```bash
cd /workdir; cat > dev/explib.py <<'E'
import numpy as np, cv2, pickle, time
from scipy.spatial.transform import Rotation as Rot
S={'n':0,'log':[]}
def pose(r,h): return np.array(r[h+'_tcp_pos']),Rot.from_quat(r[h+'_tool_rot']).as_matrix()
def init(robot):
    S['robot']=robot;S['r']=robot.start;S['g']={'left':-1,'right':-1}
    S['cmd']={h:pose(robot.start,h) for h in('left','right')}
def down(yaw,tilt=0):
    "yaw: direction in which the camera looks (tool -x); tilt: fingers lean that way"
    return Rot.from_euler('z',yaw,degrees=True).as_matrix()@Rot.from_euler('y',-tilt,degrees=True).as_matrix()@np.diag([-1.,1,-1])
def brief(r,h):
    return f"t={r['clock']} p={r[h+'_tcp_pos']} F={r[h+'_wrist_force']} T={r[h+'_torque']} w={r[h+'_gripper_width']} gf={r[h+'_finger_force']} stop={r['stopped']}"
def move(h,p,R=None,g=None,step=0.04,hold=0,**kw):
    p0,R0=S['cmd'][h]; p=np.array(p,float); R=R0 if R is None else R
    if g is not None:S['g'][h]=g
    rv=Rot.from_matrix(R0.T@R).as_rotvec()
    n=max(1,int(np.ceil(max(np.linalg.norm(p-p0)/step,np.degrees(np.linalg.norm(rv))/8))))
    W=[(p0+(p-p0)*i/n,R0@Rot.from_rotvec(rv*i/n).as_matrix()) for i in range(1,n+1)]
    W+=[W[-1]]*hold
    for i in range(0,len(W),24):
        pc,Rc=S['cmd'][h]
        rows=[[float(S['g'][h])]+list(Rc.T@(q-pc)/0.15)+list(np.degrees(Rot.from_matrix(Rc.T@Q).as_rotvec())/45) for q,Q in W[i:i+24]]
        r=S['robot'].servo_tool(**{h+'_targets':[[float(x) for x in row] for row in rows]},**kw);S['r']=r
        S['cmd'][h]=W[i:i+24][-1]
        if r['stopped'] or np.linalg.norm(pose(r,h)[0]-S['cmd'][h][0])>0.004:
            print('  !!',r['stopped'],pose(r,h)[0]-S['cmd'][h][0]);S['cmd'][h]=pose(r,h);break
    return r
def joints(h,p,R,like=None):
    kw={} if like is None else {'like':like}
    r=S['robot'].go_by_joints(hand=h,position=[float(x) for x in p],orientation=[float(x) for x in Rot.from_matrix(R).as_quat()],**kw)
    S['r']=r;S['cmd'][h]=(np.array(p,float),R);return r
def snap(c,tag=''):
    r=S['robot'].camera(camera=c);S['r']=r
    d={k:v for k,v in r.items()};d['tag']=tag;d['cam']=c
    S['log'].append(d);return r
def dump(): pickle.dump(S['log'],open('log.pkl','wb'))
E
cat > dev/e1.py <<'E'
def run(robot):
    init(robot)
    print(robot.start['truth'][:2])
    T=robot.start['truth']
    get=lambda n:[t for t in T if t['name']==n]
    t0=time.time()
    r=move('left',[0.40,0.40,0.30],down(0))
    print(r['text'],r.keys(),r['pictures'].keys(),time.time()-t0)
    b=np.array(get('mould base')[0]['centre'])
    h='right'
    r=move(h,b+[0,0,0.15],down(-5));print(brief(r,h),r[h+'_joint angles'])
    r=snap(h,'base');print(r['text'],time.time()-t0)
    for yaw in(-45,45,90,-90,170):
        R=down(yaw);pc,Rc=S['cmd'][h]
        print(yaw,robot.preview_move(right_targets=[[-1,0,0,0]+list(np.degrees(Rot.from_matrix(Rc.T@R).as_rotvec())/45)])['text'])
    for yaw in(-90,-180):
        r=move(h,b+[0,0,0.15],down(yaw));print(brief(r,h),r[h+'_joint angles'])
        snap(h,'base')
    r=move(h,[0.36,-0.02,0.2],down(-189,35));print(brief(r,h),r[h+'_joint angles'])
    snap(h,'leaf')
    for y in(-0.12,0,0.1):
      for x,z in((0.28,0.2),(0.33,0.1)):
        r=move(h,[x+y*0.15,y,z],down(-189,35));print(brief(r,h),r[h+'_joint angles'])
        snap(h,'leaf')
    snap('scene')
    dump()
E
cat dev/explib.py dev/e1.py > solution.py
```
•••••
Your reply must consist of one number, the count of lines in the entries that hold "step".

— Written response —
2